August 4, 2022
By Jacob Kamaras
Pictured on Sunday, July 31, in La Jolla are (from left to right) Don Harrison, editor emeritus of San Diego Jewish World, holding the $1 he received for selling the publication to Jacob Kamaras; Roz Rothstein, co-founder and CEO of StandWithUs, holding her Jewish Community Leadership Award plaque; and Kamaras. Credit: Ben Dishman.
LA JOLLA, California — First, there was the Revolutionary War’s “shot heard ’round the world” in 1775.
Then, there was Bobby Thomson’s shot heard ’round the world to win the 1951 National League pennant for the New York Giants.
But for San Diego Jewish World this past year, the focus has been on the “dollar heard ’round the world.”
Don Harrison, our publisher and editor emeritus, told Times of San Diego when we announced the sale of the publication last December, “I’m selling-out. It was a tough negotiation, but we agreed on a sales price to Jacob of $1. But, I don’t want Jacob to just casually hand over a ceremonial, one-dollar bill. I want this event to be done in a public setting with an audience and a certain flair and panache.”
On Sunday, July 31, in La Jolla, I finally delivered — handing Don a framed $1 bill alongside a printout of that Times of San Diego article during San Diego Jewish World’s first annual event. Here’s what I advised Don: Don’t spend the dollar all at once, don’t invest it in the stock market right now, and definitely don’t spend it at the gas pump. For his part, Don noted that given the current inflation crisis, I got an even better deal than we initially believed.
While the dollar heard ’round the world provided a crowd-pleasing shtick for the event, the larger purpose of the gathering was ushering a new era for San Diego Jewish World.
As I told more than 50 attendees, Don’s brand of Jewish journalism is more than a “rough draft” of Jewish history. By finding a Jewish story everywhere, Don has taught us that we can appreciate our history while it continues to unfold in every moment. Last Sunday marked the start of a new chapter in that history, specifically for San Diego Jewish World and I would say for the entire Jewish community in San Diego.
That’s because San Diego Jewish World, with the event, introduced itself as more than a news outlet. We’re a community organization — a community of writers, a community of readers, and an unfolding part of the story of San Diego’s Jewish history. Don is essentially a communal institution unto himself, which is why our publication’s leadership transition was so significant. Don grew and nurtured this community; most notably, he treated his writers like family. Now, we have an opportunity to take his vision to the next level. As we not only continue but expand this community, we’ll host more events, both in-person and virtual. Specifically, each year, we’ll honor one contributor inside the San Diego Jewish World community and one Jewish communal leader from outside our organization.

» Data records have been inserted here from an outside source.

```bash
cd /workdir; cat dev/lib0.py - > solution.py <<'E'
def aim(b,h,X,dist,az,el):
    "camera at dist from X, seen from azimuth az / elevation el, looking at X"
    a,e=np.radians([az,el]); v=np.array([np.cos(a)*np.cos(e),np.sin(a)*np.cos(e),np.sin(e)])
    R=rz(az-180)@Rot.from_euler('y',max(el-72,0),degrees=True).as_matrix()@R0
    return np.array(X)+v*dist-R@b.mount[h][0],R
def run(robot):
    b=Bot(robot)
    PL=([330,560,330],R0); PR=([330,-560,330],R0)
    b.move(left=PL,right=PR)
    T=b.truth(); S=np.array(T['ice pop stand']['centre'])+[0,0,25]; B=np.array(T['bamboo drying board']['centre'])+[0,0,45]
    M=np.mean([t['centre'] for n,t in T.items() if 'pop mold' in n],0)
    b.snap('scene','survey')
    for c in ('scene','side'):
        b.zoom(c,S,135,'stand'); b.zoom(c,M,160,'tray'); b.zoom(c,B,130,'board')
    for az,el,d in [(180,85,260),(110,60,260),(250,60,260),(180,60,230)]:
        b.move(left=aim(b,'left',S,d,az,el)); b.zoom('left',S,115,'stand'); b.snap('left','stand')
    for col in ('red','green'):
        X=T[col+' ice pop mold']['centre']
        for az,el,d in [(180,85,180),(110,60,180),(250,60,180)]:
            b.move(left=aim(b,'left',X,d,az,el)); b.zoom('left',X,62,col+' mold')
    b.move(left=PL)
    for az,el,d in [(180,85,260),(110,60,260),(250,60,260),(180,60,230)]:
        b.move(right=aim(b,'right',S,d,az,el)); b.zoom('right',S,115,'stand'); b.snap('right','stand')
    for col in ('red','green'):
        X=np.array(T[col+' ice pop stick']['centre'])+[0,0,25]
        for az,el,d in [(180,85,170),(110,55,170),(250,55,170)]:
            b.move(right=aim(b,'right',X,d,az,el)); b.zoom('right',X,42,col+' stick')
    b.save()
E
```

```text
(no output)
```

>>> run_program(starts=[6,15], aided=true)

This year, the inaugural recipient of our Jewish Community Leadership Award was Roz Rothstein, co-founder and CEO of StandWithUs, who we honored for her tireless work and innovative spirit in pursuit of supporting Israel and fighting antisemitism around the world.
I shared last Sunday that during a visit to Southern California in 2012, I had the privilege of meeting both Roz (in Los Angeles) and Don (in San Diego) for the first time. Ten years later, San Diego Jewish World brought things full circle by honoring Roz and Don at the same event.
Aside from giving me the deal of the century when he sold the publication, Don provided me with the game-changing and outside-the-box perspective that I could return to journalistic work through San Diego Jewish World while simultaneously maintaining my career in public relations.
Of particular note last Sunday was the sense of family and community that Don has cultivated through San Diego Jewish World. In his remarks, he mentioned the presence of what seemed to be nearly every single attendee.
Roz, amid the immense growth and global impact of StandWithUs over the course of two decades, has remained approachable, accessible, and down-to-earth. This makes her a shining example of what we should expect from our national and international Jewish community leaders.
I left our event with a newfound sense of purpose and energy surrounding San Diego Jewish World’s important role in the local Jewish community, and quite hopeful about the publication’s future.
It has certainly been a dollar well spent!